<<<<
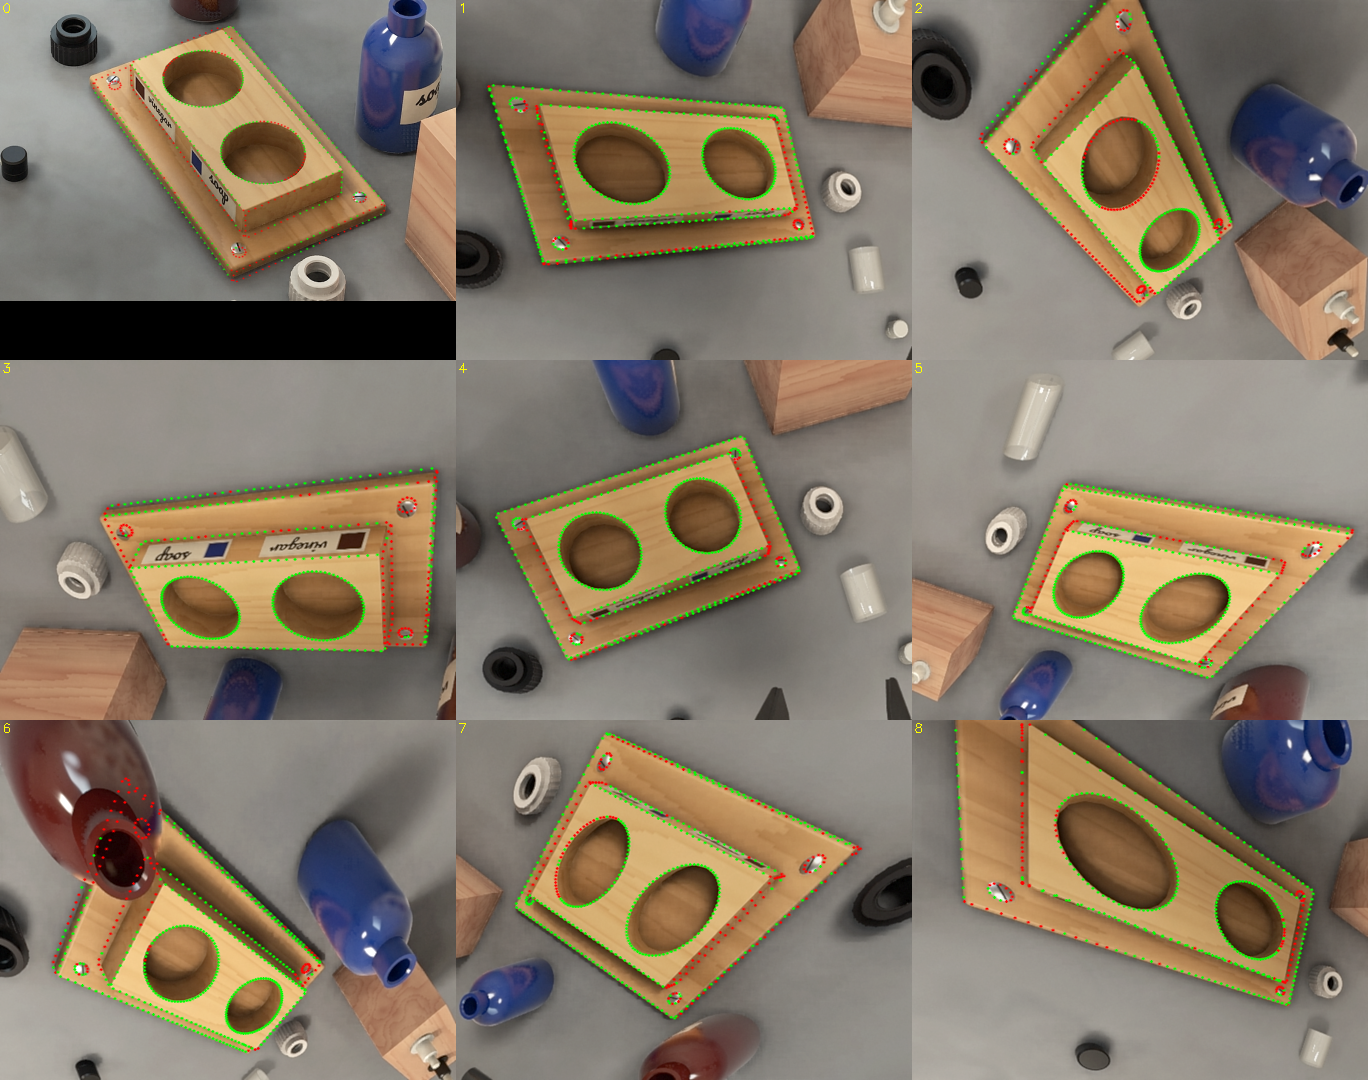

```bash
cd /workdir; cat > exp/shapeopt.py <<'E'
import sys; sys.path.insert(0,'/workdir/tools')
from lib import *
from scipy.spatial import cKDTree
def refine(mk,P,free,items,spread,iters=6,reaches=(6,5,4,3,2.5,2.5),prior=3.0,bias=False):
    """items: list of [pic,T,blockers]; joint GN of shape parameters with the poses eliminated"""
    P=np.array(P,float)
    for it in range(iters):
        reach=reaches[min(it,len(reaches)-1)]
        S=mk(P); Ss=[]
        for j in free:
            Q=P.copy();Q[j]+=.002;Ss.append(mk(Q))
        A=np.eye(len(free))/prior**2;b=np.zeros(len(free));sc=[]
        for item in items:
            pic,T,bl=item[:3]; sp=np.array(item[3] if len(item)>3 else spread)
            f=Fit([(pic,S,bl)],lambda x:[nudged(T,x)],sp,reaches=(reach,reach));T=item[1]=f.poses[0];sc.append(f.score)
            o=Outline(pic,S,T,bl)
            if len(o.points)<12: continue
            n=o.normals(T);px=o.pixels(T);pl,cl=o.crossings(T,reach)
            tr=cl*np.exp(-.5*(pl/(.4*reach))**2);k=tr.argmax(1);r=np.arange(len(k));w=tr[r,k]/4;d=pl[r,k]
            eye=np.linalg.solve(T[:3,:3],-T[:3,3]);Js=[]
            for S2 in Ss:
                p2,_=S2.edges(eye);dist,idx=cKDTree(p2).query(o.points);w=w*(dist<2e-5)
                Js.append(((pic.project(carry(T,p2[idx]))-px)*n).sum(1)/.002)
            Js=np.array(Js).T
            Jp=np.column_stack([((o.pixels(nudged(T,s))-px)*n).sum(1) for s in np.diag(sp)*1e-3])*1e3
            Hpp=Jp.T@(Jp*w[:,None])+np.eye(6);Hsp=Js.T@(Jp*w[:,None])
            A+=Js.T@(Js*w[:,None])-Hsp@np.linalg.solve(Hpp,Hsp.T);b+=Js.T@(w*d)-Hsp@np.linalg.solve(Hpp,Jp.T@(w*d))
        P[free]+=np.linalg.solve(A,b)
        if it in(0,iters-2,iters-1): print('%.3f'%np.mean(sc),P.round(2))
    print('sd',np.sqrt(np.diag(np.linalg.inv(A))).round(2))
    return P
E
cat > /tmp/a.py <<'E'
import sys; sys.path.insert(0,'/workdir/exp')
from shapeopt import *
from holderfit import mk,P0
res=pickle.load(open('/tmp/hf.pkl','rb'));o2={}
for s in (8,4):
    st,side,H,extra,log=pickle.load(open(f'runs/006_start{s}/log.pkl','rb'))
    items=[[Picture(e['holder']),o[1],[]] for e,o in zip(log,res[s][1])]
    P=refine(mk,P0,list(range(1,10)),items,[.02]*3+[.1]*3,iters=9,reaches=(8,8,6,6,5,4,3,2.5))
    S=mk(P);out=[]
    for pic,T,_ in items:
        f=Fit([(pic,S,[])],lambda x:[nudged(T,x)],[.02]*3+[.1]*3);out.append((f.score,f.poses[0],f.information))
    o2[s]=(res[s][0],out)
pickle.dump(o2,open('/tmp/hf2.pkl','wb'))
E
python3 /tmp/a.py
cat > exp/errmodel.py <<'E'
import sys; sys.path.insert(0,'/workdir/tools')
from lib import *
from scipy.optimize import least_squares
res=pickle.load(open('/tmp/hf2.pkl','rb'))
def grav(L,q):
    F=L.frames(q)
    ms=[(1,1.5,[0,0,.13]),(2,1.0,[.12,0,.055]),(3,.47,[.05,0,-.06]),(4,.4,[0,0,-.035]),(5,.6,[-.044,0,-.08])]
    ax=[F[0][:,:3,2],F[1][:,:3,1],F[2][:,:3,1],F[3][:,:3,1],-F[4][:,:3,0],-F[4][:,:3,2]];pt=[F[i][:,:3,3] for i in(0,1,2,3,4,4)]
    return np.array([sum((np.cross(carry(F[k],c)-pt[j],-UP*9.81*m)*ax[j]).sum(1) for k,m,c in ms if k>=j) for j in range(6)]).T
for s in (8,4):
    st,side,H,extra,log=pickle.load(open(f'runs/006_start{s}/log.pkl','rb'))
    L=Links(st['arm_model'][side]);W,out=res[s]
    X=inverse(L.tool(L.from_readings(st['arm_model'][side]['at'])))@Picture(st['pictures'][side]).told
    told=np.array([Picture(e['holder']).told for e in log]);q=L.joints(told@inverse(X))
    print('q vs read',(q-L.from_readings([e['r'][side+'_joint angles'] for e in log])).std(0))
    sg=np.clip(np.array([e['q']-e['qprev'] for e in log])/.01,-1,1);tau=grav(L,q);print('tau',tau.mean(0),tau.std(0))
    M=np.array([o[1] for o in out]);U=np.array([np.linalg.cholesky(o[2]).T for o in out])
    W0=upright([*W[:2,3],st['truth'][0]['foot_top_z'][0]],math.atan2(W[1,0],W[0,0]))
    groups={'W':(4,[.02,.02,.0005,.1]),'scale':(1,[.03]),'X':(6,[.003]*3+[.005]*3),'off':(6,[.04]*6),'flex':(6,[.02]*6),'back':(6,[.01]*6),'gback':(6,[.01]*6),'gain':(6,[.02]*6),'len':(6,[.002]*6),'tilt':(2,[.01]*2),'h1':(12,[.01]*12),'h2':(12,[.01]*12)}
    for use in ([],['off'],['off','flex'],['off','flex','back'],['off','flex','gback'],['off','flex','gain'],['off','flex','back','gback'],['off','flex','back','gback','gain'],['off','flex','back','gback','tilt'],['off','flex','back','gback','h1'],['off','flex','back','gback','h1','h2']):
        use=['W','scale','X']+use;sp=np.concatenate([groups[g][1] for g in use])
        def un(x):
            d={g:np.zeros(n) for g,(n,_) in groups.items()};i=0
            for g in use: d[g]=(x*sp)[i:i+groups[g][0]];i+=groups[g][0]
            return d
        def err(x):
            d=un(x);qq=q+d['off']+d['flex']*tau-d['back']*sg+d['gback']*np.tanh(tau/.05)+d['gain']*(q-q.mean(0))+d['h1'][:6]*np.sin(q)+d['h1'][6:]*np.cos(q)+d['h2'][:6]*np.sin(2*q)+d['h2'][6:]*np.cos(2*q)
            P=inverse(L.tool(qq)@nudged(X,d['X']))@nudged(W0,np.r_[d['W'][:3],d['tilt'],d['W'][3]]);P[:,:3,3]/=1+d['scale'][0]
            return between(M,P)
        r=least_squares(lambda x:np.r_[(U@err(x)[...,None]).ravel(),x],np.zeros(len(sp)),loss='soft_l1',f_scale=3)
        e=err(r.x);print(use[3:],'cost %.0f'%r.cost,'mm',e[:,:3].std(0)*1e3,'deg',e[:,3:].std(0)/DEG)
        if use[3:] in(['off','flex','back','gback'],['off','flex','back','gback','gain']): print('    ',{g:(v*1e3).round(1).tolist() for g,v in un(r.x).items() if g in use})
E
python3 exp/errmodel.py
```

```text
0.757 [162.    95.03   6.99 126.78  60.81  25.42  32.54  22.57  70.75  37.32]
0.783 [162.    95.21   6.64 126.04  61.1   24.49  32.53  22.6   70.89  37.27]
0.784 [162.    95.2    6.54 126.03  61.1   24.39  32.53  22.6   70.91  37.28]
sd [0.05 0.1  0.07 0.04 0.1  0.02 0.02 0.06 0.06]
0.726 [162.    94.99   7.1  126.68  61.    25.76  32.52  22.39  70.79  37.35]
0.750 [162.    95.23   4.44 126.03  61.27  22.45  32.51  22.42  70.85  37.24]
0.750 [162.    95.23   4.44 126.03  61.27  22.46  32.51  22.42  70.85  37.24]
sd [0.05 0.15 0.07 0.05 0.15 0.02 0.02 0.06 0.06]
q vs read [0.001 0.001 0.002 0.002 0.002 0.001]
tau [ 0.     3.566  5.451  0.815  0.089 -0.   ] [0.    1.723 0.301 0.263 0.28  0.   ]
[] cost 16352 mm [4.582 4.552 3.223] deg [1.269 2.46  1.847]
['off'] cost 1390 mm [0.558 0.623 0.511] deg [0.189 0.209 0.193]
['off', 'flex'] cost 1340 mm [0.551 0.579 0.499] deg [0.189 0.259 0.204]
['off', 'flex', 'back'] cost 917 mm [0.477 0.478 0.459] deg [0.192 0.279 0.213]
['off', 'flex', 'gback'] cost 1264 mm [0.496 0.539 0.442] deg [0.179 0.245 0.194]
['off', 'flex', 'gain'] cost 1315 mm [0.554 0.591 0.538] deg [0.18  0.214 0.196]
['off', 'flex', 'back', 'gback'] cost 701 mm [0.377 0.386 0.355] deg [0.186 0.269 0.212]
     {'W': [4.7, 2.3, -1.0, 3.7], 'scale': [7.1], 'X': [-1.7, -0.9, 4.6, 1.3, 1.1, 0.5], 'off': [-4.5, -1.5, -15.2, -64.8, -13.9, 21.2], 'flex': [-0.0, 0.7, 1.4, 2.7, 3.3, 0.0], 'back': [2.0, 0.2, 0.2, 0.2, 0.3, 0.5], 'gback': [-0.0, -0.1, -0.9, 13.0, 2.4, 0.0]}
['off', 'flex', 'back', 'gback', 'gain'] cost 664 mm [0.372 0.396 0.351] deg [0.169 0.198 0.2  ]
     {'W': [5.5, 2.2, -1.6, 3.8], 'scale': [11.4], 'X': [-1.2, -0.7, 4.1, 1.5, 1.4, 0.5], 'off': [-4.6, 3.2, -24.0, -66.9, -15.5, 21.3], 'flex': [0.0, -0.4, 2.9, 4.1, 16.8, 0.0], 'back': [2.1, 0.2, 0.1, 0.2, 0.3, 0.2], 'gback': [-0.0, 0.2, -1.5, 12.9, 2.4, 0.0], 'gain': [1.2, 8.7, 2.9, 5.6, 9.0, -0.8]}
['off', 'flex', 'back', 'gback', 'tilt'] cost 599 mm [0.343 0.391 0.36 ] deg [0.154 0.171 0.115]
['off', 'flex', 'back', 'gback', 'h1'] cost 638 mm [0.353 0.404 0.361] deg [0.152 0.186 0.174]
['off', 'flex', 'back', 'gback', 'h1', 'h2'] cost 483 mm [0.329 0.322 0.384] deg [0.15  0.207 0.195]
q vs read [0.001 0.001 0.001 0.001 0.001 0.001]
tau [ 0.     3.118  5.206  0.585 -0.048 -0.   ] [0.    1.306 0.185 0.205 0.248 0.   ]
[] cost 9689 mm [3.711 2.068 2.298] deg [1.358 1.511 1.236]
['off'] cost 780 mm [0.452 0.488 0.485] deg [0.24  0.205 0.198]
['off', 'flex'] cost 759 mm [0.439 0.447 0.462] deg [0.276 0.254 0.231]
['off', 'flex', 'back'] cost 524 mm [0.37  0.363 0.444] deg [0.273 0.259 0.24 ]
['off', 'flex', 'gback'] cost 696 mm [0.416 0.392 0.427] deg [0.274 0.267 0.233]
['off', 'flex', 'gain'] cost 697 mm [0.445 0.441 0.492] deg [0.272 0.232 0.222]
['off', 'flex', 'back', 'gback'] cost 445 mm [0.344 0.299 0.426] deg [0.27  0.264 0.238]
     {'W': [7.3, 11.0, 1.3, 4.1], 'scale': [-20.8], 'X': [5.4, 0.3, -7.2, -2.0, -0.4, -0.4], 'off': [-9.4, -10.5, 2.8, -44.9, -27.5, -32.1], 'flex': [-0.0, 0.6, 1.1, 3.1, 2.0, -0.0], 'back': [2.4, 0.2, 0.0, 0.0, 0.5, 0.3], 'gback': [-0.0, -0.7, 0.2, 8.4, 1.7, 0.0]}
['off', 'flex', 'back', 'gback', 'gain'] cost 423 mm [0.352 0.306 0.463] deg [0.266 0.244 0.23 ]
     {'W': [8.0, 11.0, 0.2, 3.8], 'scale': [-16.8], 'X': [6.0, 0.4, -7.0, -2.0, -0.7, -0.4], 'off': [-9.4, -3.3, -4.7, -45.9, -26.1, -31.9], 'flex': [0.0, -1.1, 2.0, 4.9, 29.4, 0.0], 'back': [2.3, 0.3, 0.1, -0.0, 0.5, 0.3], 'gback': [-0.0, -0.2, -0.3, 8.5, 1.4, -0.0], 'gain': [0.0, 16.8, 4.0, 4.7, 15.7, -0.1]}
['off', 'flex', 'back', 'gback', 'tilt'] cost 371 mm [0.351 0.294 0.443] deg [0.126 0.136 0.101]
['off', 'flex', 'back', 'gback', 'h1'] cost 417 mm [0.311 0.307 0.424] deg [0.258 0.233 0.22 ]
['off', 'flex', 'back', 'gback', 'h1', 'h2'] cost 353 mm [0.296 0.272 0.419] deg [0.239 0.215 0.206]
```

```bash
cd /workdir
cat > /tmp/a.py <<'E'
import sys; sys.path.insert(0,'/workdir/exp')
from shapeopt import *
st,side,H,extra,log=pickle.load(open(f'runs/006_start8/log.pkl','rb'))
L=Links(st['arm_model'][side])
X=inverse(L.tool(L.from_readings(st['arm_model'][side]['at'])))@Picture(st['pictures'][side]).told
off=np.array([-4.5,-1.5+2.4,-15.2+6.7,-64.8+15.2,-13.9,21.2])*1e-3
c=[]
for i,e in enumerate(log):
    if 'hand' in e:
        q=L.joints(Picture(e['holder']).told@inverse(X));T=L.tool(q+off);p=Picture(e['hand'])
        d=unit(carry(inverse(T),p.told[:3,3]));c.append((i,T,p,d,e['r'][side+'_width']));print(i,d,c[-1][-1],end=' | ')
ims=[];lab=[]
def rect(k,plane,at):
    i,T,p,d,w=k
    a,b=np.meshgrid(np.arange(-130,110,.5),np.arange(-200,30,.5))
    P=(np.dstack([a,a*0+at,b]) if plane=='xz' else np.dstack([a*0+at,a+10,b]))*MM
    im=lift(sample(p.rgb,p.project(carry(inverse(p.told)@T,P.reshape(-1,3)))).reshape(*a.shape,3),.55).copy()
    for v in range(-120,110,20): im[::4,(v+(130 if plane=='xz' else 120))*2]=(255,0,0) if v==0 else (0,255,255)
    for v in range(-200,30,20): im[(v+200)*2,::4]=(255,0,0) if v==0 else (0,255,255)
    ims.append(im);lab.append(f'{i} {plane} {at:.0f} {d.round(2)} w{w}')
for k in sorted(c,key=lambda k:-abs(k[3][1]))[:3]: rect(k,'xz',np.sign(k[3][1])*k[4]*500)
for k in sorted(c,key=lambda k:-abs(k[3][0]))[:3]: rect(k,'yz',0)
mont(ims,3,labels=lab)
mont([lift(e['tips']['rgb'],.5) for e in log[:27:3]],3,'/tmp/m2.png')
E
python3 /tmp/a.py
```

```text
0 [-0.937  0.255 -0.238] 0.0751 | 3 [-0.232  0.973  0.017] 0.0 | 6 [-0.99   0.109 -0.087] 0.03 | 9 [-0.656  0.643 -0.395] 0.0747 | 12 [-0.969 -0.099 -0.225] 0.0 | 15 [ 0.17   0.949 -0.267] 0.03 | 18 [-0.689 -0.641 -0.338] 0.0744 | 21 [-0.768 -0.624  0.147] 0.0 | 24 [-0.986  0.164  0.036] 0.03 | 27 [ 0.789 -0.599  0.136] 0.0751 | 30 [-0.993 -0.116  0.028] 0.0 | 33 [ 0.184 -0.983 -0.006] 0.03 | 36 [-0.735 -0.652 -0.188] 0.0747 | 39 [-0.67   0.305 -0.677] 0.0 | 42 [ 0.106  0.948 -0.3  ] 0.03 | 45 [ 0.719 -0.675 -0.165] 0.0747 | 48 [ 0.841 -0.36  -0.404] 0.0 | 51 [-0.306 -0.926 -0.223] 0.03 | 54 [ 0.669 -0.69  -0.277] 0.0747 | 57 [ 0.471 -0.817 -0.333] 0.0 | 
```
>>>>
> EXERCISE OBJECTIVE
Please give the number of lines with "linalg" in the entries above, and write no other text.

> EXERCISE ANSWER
5